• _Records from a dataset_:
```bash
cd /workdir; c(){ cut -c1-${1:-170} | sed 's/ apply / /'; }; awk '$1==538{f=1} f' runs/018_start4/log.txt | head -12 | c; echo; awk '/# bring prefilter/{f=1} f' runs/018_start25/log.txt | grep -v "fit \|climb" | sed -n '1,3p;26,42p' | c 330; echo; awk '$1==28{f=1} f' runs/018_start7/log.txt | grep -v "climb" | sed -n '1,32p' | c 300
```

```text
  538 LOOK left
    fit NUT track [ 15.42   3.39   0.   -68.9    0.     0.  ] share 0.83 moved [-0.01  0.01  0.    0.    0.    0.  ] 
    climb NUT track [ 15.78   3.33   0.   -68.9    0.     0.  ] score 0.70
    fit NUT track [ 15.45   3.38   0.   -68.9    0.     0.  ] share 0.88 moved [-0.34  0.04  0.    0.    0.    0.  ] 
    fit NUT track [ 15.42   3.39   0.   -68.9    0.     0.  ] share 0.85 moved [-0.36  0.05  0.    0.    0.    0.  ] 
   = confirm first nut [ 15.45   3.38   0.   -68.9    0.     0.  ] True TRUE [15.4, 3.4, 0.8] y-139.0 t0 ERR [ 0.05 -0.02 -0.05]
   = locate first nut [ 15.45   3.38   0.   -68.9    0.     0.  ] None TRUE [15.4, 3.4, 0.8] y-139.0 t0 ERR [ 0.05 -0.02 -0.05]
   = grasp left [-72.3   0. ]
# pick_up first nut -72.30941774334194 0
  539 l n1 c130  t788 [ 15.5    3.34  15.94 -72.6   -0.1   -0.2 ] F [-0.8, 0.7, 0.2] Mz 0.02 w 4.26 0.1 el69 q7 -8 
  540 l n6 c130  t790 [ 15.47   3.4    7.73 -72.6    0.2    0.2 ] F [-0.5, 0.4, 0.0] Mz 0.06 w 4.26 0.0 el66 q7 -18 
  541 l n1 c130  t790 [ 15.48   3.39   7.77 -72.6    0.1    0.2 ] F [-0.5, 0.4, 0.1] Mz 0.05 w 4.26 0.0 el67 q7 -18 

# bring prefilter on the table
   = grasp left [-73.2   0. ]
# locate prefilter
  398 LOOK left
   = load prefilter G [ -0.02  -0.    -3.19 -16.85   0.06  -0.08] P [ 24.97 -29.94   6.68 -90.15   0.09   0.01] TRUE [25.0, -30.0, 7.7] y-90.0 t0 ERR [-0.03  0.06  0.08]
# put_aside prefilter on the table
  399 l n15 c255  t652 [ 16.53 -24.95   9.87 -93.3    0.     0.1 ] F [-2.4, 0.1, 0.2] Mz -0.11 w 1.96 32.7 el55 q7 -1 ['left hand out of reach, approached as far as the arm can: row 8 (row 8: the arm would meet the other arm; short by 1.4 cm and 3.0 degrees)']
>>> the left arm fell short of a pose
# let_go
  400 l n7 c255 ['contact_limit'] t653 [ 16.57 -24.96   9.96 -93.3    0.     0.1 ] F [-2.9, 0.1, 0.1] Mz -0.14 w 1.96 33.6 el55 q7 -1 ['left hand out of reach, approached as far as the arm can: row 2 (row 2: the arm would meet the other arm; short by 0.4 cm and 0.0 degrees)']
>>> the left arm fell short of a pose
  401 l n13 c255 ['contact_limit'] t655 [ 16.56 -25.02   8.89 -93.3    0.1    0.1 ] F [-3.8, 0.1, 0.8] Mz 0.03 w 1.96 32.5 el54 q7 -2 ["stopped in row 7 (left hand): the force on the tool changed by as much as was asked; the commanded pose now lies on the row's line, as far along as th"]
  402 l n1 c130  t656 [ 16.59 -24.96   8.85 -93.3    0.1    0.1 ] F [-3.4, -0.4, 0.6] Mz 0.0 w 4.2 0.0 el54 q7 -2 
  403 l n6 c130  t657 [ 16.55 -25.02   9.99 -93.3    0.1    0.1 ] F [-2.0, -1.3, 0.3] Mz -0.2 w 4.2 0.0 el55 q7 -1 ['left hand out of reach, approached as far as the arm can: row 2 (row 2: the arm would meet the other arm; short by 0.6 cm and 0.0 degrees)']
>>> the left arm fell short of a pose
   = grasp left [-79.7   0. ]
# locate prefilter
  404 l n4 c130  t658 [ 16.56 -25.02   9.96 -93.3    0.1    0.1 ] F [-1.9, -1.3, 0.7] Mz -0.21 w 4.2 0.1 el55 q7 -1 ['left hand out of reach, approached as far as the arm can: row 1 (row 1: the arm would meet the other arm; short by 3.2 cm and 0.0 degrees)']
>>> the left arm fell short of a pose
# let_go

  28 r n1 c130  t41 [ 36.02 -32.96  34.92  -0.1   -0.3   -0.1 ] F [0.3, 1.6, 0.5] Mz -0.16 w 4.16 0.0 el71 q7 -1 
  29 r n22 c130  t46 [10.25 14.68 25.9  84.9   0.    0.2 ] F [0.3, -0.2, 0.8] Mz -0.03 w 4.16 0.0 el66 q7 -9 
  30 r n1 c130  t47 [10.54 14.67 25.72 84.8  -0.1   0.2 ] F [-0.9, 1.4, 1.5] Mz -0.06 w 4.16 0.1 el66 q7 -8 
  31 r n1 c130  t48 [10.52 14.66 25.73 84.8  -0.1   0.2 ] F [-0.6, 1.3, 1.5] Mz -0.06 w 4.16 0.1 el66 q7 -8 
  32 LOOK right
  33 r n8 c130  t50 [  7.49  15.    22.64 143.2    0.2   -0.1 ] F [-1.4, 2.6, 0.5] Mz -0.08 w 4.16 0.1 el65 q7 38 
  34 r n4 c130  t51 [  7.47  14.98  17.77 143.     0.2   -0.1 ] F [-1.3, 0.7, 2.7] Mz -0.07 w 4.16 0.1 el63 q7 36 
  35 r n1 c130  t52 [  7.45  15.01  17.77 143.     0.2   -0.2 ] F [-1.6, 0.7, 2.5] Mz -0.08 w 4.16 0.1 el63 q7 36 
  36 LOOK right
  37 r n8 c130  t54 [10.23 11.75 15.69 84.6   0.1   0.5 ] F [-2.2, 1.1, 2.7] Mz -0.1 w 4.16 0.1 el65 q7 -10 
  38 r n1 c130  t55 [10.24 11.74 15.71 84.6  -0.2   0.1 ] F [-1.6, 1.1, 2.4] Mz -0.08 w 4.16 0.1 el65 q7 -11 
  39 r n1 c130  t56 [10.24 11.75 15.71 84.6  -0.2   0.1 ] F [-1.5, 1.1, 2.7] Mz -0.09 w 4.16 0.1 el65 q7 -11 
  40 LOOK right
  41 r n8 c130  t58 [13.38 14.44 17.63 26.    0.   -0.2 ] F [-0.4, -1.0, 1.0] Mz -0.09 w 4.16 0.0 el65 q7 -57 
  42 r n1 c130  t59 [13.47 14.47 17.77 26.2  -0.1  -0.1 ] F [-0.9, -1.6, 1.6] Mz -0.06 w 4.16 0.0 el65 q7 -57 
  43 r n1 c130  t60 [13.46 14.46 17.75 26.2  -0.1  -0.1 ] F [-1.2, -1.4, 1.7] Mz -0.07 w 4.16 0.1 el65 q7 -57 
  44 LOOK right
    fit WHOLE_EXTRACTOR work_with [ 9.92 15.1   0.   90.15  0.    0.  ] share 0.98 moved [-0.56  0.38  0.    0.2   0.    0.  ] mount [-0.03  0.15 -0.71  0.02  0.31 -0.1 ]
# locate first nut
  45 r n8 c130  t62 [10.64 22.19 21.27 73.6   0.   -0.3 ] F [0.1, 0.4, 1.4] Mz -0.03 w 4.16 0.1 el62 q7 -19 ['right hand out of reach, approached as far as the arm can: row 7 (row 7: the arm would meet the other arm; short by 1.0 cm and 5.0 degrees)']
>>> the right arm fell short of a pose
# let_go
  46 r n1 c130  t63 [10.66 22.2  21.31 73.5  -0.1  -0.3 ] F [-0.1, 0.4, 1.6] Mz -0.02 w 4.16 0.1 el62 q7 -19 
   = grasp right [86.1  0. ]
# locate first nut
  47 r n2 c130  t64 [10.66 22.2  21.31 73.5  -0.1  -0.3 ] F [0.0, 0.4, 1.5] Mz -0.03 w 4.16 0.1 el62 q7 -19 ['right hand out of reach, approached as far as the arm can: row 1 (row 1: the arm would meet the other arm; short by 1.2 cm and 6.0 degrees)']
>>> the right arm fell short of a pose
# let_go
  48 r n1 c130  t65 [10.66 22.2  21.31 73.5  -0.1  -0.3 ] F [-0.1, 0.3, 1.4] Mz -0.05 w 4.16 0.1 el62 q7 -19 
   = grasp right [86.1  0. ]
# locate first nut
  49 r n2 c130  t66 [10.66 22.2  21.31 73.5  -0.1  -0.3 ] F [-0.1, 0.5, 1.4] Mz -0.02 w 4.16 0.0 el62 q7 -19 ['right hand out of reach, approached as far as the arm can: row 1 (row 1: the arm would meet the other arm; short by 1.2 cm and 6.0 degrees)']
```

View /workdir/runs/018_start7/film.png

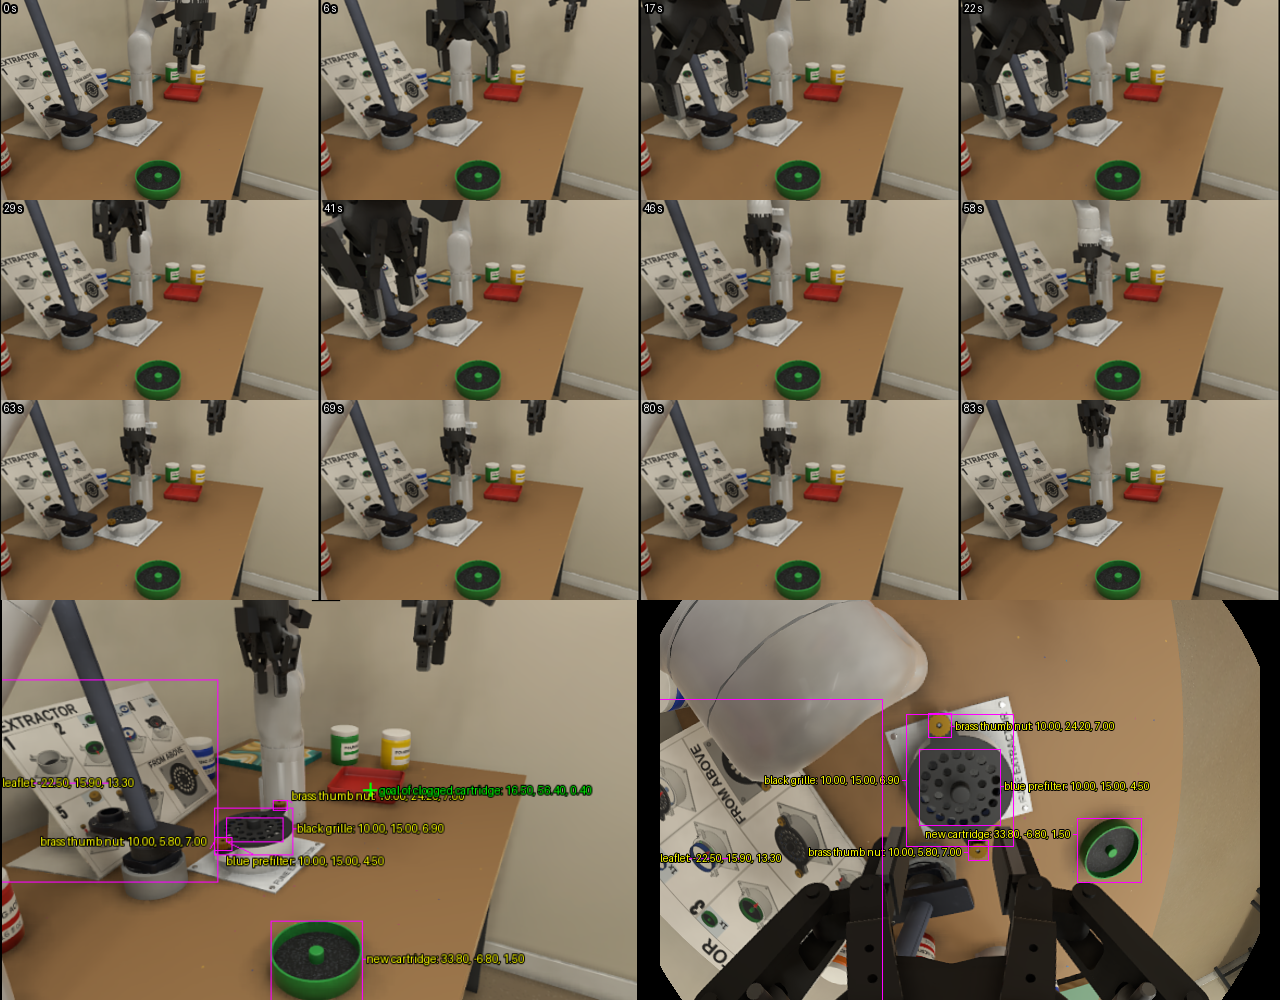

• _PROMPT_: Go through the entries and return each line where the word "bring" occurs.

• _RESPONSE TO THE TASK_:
cd /workdir; c(){ cut -c1-${1:-170} | sed 's/ apply / /'; }; awk '$1==538{f=1} f' runs/018_start4/log.txt | head -12 | c; echo; awk '/# bring prefilter/{f=1} f' runs/018_start25/log.txt | grep -v "fit \|climb" | sed -n '1,3p;26,42p' | c 330; echo; awk '$1==28{f=1} f' runs/018_start7/log.txt | grep -v "climb" | sed -n '1,32p' | c 300
# bring prefilter on the table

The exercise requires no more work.